To craft a more pleasing excuse, Simpson turned to her trusted advisor, dad Joe, who put the blame on Ashlee's leaky throat sphincter. Thanks to acid reflux disease, he explained, Ashlee can't always duplicate the tuneless croak of her studio performances in a live setting, so sometimes she relies on backing tracks, "just like any artist in America." Any artist in America, that is, except Howard Dean, who, upon hearing Joe Simpson's explanation, one imagines, calmly smashed his old campaign headquarters into finely ground dust. If only he'd attributed his Iowa outburst to acid reflux disease! Or used a backing track instead of performing live! Things could have been so much different…
Alas, history favors those who take their fates into their own hands—or at least the hands of their personal trainers. In early December, the San Francisco Chronicle revealed that accidental perfomance enhancer Barry Bonds had told a federal grand jury he had used two mysterious substances that sounded a lot like "the cream" and "the clear," two undetectable steroids that New York Yankee Jason Giambi had taken as well. But while Giambi had confessed that he knew he was taking steroids, Bonds was apparently blessed with a burly sense of plausible deniability, never even asking his trainer Greg Anderson what the mystery substances were. "When he said it was flaxseed oil, I just said, 'Whatever,'" the slugger explained.
Which means, of course, that there will always be a cubicle in the CBS news department with Barry Bonds' name on it, should he ever decide to take up journalism. But what about the bigger meanings here? What does it say when the best America has to offer—its hottest teen idols, its loudest talking heads, its prettiest torturers—all engage in absurd, unabashed excuse-making? Is it mere coincidence? Or is it the result of some greater cultural force? Is it possible, for example, that some high power, prone to rabid excuse-making, is legitimizing the practice amongst all Americans?
In the late '90s, such theories were much in vogue. When President Clinton rationalized that his Oval Office trysts with Monica Lewinsky didn't even count as "oral sex" for him, much less "sexual relations," because she did all the work, the shockwaves rippled from coast to coast. Young and impressionable middle-aged tycoons screwed their shareholders with conscience-free abandon. Eighth-grade prudes who'd once shunned oral sex threw wanton mouth-humping parties. And Bill Clinton was to blame for it all.
But while it may be tempting to apply a similar theory to the current administration, it just doesn't work.
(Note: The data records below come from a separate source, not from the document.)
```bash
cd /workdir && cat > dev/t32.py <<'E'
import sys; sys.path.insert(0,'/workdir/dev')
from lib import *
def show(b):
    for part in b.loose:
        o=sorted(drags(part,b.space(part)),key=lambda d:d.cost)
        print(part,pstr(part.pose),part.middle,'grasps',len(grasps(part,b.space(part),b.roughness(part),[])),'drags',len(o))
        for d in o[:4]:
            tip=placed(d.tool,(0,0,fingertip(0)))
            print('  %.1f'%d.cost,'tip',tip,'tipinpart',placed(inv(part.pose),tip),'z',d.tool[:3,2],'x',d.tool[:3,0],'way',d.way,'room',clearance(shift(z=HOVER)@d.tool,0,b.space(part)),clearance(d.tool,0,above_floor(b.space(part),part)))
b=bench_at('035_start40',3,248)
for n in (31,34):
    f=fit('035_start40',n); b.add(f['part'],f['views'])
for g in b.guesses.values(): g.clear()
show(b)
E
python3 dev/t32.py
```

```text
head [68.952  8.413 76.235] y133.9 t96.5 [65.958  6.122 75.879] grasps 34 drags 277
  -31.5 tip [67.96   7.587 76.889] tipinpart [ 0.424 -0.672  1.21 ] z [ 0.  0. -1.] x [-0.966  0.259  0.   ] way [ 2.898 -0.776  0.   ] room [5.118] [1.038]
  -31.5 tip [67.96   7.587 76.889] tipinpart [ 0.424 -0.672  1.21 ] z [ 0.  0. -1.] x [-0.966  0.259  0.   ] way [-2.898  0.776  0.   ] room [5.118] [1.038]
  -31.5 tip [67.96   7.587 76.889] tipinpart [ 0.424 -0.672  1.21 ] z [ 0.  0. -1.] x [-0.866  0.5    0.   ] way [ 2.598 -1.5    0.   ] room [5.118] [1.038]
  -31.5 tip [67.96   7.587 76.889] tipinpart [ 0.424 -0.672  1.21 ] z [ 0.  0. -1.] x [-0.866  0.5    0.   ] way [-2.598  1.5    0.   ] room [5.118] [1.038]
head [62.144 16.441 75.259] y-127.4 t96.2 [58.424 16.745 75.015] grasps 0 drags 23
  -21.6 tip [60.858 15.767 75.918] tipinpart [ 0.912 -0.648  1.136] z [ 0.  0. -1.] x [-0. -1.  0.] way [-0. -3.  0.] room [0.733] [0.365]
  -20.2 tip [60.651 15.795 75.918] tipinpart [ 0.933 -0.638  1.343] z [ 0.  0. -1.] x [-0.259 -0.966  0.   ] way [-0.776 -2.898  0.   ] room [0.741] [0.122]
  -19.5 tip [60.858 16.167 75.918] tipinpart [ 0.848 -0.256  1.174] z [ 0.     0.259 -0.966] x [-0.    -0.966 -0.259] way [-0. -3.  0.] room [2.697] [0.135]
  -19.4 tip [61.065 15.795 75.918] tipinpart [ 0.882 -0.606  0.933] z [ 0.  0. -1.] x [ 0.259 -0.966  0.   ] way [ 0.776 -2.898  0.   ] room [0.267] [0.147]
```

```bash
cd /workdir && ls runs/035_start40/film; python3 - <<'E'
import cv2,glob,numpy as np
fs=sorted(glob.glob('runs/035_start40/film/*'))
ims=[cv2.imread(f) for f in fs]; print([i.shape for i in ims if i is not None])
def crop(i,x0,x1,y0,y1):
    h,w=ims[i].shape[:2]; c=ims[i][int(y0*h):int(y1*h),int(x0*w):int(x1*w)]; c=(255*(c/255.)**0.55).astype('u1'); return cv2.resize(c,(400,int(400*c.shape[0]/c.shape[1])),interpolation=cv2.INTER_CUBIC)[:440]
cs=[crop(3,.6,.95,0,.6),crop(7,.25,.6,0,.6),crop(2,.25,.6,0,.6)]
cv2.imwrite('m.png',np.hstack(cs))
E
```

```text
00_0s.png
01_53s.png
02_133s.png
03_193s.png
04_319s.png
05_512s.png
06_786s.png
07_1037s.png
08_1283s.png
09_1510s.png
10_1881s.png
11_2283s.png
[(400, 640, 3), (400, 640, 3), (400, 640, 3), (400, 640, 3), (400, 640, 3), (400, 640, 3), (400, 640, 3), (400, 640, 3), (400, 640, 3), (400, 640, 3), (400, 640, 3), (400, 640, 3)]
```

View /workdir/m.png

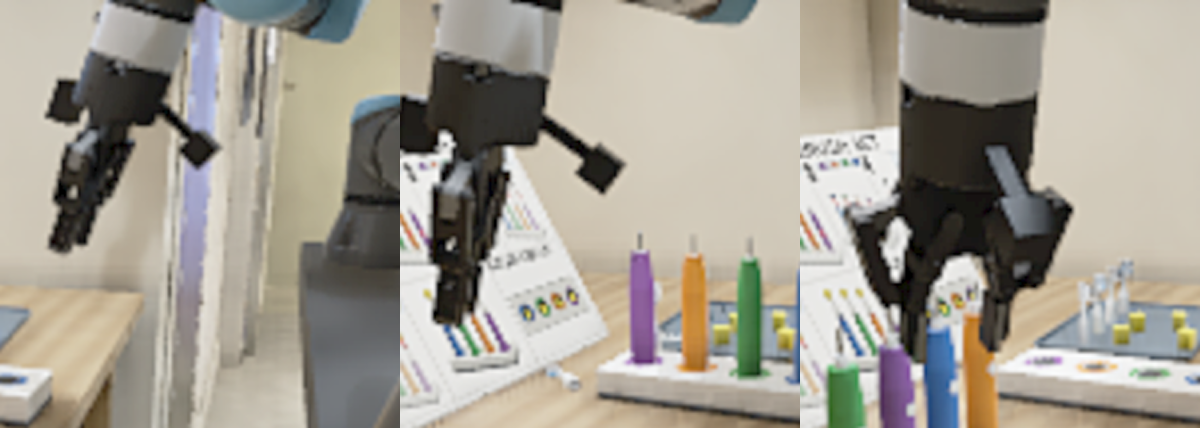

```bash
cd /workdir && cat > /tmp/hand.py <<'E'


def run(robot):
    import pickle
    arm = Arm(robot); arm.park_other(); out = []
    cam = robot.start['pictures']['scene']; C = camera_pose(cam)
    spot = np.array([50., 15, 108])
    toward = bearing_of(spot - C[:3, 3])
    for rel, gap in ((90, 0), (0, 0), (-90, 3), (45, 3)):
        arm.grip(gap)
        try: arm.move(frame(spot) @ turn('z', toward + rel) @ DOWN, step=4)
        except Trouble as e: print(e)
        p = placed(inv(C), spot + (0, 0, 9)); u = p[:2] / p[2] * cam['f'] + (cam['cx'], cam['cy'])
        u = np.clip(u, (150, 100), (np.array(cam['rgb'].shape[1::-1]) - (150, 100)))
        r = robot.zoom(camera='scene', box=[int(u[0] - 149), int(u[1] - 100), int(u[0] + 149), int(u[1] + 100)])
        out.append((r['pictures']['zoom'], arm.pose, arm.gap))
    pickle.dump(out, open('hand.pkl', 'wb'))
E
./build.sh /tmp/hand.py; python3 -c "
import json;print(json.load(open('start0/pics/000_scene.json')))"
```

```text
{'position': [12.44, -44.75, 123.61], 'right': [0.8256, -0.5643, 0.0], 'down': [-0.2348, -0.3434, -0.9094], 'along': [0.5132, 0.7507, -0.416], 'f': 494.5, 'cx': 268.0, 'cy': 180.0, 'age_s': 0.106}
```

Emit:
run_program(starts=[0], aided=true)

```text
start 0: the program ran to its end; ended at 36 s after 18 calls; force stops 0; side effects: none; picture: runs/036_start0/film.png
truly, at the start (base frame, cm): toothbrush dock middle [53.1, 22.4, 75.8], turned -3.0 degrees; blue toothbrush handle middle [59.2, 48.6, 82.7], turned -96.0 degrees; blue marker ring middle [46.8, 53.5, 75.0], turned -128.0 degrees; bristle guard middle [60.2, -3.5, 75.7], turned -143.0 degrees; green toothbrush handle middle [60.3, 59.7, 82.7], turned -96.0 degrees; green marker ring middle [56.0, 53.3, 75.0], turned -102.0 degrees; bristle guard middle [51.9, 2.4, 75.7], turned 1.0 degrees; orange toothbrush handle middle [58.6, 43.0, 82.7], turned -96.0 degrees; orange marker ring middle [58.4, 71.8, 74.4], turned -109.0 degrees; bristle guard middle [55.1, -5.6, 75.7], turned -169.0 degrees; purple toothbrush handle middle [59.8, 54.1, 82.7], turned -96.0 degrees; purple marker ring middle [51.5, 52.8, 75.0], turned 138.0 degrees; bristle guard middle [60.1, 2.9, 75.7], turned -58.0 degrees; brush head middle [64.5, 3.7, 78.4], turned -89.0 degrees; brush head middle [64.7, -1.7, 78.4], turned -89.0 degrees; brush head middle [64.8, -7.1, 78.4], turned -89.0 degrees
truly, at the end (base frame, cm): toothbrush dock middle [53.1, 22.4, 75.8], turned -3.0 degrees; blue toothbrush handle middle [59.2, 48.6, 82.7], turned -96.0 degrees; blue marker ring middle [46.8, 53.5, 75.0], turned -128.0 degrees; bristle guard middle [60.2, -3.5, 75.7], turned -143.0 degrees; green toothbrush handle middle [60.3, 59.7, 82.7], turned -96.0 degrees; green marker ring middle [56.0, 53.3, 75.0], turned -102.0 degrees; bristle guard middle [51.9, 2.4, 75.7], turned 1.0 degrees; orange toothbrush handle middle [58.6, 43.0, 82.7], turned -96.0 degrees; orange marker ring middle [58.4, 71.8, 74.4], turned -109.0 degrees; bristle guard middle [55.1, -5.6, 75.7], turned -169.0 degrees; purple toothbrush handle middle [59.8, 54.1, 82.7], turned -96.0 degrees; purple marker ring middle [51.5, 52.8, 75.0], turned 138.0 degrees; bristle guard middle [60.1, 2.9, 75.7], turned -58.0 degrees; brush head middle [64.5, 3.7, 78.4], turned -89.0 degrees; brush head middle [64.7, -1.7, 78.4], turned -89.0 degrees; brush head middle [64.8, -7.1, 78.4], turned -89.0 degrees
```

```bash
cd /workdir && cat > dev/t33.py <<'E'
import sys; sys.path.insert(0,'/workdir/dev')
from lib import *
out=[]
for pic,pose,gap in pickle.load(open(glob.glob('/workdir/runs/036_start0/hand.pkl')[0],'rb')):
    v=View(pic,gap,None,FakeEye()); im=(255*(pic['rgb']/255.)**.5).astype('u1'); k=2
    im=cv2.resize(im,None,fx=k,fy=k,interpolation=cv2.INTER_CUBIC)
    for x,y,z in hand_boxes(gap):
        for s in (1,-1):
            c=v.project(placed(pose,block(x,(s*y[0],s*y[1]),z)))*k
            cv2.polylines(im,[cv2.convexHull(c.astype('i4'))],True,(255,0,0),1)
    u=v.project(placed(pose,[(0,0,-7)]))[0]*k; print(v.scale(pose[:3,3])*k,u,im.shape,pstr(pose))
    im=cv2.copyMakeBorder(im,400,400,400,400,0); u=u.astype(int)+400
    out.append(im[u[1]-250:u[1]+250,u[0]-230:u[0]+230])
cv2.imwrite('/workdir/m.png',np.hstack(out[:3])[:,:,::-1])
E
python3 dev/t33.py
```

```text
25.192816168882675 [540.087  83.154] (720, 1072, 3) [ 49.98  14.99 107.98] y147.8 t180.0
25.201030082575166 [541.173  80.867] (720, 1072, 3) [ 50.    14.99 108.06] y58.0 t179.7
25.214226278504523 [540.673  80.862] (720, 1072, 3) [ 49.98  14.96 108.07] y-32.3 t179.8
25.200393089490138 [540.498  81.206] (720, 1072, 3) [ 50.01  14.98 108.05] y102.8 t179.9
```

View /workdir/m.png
For example, when addressing the fact that Iraq wasn't actually seeking nuclear materials from Niger, as President Bush had charged in his 2003 State of the Union address, the Bush Administration accepted complete responsibility (on behalf of the CIA). When explaining why the post-war transformation of Iraq hasn't gone as smoothly as promised, the Bush Administration accepted complete responsibility (on behalf of Ahmed Chalabi). When addressing the recession, the Bush Administration accepted complete responsibility (on behalf of Bill Clinton). So if you want to assign blame for the epidemic of excuse-making that afflicted 2004, you have to look elsewhere for a villain. Frankly, the whole thing has me as baffled as Barry Bonds at a steroid buffet, but I'm sure some sharper-eyed observer of the national scene will identify an appropriate fall guy soon enough.